Cybercriminals target covid-19 vaccine

Cybercriminals target covid-19 vaccine

March 29, 2021 Off By admin

One of the major problems in this time of health crisis and cybercrime even though it seems so strange.

Unfortunately, the supply chain is at risk from the increase in computer attacks.

This article will also interest you: Covid-19 vaccine and computer hacking

During July 2020, the British and U.S. governments openly accused Russia of fraudulently attempting to steal the fruits of their research into a potential vaccine against Covid. According to some investigations, Russia and North Korea did target infrastructure used to produce vaccines. The objective then would have been to steal some information. It was then the first of several series of computer attacks that would take place later. Attacks were publicly denounced by the governments of the United States and Great Britain.

"In October 2020, cybercriminals reportedly shut down manufacturing systems worldwide in a laboratory that had just received permission to manufacture the Russian Sputnik vaccine. The U.S. National Institute of Health was targeted by Solarwinds attacks at the same time as Russian criminal groups continued to launch attacks on U.S. hospitals. The British public health service has also been the target of recent cyberattacks by Chinese hacker group Hafnium against Microsoft Exchange servers. Vincenzo Pinto journalist from. Afp.

This is a disruption to the entire supply chain. Indeed, it cannot be denied, the information around the vaccine is a real treasure whose value is currently priceless. Unfortunately, this information is poorly protected in the face of espionage. As a result, cyberattacks are on the rise. There is even a good chance that many of his cyber espionage attempts have never been published in the open.

But why do these vaccine cybercrimes seem to be so upsetting by the authorities? Are the consequences so dramatic? To this question, Tarah Wheeler, author and researcher in cybersecurity policy and Amy Ertan, researcher and doctoral student in computer security explain: "The problem is that if someone manages to gain access to the vaccine data, they also have access to everything else and they can do whatever they want with it. It's not as if hackers are going to steal vaccine data to build their own manufacturing infrastructure elsewhere—if that were the case, it's not even certain that we'd care. The more vaccines, the better. The problem is that these criminals are not trying to counterfeit vaccines, they are trying to disrupt their production. This leads to fewer vaccines and more deaths. The vaccine supply chain is highly vulnerable and in desperate need of increased security. ».
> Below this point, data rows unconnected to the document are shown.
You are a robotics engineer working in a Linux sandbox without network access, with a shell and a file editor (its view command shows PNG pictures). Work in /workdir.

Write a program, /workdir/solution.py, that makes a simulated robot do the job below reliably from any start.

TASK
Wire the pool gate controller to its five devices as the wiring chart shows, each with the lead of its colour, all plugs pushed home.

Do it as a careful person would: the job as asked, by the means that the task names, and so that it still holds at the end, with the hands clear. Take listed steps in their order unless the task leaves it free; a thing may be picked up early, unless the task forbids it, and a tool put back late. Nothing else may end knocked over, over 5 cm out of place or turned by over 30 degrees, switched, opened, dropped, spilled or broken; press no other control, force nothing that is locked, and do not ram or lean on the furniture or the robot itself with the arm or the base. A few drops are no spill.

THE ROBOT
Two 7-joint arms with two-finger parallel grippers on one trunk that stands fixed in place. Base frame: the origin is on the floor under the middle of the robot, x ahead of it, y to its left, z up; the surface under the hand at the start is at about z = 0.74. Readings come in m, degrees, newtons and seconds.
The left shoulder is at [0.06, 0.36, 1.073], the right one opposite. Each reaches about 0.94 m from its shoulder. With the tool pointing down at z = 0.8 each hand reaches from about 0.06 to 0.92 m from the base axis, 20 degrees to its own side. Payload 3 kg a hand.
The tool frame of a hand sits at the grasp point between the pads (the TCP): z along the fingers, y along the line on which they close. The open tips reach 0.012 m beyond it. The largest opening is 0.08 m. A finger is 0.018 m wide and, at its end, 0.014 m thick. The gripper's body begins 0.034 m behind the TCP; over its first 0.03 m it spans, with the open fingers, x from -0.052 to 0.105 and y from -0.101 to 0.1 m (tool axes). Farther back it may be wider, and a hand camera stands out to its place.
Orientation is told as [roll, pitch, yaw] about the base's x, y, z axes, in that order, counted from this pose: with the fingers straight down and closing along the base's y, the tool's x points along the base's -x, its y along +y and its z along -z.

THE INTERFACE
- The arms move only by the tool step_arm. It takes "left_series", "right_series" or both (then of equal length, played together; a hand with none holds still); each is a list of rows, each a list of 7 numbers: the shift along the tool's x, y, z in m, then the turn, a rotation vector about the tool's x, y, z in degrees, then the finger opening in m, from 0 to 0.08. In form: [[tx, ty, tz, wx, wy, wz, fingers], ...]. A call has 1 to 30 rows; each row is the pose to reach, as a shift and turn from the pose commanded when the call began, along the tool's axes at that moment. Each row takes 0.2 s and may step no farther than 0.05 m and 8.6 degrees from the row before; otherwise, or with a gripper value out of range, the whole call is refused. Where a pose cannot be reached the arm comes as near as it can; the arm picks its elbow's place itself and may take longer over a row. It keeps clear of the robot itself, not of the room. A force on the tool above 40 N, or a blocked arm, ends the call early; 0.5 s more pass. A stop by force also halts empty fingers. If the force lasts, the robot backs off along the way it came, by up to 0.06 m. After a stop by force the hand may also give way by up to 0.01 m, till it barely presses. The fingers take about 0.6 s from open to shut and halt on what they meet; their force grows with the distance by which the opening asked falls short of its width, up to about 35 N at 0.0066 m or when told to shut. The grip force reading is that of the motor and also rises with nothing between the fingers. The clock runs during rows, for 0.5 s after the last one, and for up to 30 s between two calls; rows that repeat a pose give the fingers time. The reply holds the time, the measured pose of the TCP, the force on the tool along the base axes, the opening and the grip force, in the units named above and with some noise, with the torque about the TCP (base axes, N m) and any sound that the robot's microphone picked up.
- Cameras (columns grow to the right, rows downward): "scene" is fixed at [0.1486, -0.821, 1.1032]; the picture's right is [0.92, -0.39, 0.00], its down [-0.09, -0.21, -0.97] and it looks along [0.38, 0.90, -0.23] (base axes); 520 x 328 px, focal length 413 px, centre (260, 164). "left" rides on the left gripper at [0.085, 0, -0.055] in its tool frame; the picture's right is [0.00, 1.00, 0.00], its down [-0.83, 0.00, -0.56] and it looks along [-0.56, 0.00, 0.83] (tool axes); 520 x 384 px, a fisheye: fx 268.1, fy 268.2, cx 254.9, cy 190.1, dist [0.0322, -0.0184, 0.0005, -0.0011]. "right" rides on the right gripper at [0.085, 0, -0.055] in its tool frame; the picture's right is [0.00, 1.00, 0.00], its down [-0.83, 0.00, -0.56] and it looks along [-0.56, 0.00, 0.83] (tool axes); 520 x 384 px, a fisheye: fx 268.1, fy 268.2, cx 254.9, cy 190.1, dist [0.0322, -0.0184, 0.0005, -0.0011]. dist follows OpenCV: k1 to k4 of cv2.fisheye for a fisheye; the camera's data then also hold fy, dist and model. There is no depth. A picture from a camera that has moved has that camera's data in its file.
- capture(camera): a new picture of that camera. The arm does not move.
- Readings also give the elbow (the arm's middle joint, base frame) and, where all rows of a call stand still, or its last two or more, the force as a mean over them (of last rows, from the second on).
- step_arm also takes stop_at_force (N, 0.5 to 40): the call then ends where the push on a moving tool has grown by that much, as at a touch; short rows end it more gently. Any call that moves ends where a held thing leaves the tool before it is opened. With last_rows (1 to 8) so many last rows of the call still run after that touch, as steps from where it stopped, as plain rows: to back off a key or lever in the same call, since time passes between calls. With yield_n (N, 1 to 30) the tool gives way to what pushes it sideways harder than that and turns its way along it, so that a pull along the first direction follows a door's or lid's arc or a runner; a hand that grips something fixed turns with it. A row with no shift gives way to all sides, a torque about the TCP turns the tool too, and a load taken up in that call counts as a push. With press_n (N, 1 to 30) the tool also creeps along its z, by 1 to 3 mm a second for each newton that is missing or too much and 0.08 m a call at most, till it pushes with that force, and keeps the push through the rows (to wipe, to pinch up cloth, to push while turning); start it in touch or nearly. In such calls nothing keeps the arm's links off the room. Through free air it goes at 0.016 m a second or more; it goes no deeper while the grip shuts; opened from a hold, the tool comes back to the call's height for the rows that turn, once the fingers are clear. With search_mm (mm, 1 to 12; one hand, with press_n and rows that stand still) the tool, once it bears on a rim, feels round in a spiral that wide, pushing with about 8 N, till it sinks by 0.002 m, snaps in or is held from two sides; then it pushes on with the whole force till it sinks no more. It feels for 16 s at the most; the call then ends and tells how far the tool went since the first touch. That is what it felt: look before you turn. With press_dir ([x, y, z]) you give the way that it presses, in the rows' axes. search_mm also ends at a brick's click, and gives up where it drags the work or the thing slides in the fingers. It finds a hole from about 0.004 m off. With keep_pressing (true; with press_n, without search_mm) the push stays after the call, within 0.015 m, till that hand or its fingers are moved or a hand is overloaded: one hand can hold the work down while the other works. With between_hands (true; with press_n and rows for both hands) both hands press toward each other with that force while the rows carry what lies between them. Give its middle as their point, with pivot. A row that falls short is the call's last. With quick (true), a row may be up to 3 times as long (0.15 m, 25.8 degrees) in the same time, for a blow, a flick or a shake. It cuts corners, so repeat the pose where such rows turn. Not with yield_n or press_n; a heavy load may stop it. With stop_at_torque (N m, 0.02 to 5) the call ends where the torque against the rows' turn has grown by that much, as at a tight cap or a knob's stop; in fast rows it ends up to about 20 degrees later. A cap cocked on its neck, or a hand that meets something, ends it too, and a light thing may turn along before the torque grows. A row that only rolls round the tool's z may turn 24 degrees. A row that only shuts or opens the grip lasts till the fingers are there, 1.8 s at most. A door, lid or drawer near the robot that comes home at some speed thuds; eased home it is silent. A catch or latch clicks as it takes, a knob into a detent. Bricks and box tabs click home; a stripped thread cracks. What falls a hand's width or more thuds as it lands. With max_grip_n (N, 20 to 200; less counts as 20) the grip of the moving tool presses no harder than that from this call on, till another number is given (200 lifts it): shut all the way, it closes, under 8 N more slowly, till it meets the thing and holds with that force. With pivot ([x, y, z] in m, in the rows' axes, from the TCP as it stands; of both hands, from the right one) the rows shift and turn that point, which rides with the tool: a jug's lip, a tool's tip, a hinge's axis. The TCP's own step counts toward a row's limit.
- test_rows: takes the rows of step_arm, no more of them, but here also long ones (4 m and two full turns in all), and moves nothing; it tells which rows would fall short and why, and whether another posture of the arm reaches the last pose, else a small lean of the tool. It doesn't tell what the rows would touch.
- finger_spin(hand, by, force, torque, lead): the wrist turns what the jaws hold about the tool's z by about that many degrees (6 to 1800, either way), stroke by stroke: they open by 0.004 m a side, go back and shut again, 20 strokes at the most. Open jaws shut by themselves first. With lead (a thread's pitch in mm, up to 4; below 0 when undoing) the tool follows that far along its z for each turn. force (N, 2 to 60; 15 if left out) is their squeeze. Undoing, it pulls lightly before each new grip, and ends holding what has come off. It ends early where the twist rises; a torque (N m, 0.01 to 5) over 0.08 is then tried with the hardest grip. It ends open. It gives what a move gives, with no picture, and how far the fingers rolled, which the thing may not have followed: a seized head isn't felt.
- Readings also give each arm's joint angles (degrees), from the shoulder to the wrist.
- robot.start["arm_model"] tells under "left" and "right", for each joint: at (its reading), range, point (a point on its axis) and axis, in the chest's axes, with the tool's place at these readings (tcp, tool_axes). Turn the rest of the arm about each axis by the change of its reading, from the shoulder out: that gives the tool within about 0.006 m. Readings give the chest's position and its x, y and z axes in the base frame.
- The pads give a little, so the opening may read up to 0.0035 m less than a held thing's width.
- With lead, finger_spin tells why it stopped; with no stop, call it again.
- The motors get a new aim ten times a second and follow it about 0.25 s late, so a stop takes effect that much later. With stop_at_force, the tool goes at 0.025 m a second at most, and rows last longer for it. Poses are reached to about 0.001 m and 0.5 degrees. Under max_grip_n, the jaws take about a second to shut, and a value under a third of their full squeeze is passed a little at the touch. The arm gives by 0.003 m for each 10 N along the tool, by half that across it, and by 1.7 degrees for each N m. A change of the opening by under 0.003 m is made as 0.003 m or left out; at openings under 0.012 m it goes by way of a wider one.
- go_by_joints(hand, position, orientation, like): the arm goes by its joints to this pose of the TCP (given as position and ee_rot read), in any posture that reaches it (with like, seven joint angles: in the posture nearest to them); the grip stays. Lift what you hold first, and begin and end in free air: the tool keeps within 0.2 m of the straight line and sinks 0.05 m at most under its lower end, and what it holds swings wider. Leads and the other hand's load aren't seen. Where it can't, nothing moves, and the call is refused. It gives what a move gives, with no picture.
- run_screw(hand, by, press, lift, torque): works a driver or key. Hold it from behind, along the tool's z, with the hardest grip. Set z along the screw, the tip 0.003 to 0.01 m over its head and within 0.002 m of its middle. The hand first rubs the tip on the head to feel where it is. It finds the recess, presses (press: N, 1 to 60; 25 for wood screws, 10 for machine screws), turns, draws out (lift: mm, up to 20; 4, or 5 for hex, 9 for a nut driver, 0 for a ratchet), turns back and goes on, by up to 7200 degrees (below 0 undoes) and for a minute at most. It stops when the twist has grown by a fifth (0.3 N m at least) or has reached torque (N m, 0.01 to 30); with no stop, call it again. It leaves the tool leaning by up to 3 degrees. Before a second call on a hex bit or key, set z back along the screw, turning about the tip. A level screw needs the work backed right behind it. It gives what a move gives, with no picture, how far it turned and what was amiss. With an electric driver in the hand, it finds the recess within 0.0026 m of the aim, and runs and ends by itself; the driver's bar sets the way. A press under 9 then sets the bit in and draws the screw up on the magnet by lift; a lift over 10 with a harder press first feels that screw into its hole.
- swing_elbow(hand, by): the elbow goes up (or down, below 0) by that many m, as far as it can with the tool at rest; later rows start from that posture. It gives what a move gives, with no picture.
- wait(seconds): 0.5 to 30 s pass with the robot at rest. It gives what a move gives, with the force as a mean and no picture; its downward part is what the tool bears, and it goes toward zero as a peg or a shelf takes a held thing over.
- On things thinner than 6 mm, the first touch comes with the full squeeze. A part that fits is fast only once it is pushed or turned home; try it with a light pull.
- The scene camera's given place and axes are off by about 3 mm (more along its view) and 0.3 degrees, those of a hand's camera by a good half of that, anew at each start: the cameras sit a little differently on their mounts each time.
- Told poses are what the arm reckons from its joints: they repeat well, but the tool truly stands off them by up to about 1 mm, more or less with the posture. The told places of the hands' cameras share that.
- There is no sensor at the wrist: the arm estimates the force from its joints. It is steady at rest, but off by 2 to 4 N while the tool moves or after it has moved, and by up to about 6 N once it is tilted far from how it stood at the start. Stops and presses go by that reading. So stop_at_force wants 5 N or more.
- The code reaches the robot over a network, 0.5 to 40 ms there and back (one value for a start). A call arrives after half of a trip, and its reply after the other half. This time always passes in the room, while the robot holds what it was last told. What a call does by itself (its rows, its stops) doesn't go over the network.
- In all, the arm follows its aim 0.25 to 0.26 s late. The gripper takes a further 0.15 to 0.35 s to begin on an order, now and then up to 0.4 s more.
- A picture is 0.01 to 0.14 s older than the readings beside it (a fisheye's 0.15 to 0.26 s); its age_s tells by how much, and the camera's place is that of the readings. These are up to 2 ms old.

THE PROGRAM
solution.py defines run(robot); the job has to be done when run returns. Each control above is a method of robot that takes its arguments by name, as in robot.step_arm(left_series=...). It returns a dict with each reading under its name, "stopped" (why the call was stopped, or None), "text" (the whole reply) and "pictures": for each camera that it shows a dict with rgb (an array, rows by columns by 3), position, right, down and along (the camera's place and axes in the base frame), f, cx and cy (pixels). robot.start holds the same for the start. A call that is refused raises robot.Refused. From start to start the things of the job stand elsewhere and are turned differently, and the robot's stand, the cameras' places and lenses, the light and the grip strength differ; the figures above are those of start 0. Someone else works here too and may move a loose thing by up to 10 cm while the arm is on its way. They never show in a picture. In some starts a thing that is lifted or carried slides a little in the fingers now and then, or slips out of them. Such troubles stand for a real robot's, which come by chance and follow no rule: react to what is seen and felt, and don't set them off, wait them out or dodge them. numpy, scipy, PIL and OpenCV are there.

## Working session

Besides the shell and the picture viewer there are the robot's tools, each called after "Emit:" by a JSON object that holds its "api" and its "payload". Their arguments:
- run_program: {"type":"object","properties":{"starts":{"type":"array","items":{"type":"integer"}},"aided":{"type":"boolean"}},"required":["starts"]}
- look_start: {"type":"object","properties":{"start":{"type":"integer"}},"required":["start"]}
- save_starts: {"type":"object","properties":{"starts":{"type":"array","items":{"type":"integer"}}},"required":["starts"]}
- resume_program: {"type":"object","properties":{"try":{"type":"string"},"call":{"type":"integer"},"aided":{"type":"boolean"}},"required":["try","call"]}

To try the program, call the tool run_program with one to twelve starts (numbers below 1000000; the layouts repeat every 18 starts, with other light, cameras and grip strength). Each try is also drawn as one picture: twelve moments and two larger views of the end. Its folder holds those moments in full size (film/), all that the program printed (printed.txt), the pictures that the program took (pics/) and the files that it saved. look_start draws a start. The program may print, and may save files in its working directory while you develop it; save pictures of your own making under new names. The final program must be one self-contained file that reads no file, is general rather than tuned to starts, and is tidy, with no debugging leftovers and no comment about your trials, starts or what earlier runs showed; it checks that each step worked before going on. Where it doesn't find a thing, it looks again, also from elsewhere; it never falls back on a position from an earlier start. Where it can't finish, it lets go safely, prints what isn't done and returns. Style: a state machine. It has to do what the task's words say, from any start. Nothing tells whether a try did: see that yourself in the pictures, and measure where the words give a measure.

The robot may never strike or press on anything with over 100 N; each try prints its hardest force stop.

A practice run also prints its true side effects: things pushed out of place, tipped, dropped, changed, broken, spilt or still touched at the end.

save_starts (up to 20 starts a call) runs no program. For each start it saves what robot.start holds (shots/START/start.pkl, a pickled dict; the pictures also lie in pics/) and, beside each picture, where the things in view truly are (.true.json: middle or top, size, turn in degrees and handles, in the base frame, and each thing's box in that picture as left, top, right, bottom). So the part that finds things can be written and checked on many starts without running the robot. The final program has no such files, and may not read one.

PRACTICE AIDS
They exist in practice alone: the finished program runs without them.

"The Covid-19 vaccine supply chain is made up of several links: research, production, storage and distribution around the world. Most companies involved in the vaccine supply chain use the same limited set of software and IT solutions from major international vendors such as Google, Microsoft and Amazon. our experts note. In other words, a computer hack that worked on a company that could have the same effects on other companies in the supply chain. When multiple organizations use the same tools, they share common vulnerabilities. The recent computer attack that targeted the servers of Microsoft Exchange one is indeed proof. Yet this is no excuse for amateurism. Indeed, "If a laboratory that makes vaccines is attacked, it is not necessarily its fault. But if another company in the supply chain, even a competitor, is then attacked in the same way, it could be totally the responsibility of the first laboratory. If the information available to him could have prevented this hacking, his inaction deserves to be condemned by the international community. When it comes to vaccines, no laboratory should compromise global health for reasons of pride, profits or brand management. The World Health Organization could use its privileged position as a moral authority and health information coordinating institution to strongly encourage security collaboration and ultimately save lives. concludes our cybersecurity researchers, Amy Ertan and Tarah Wheeler.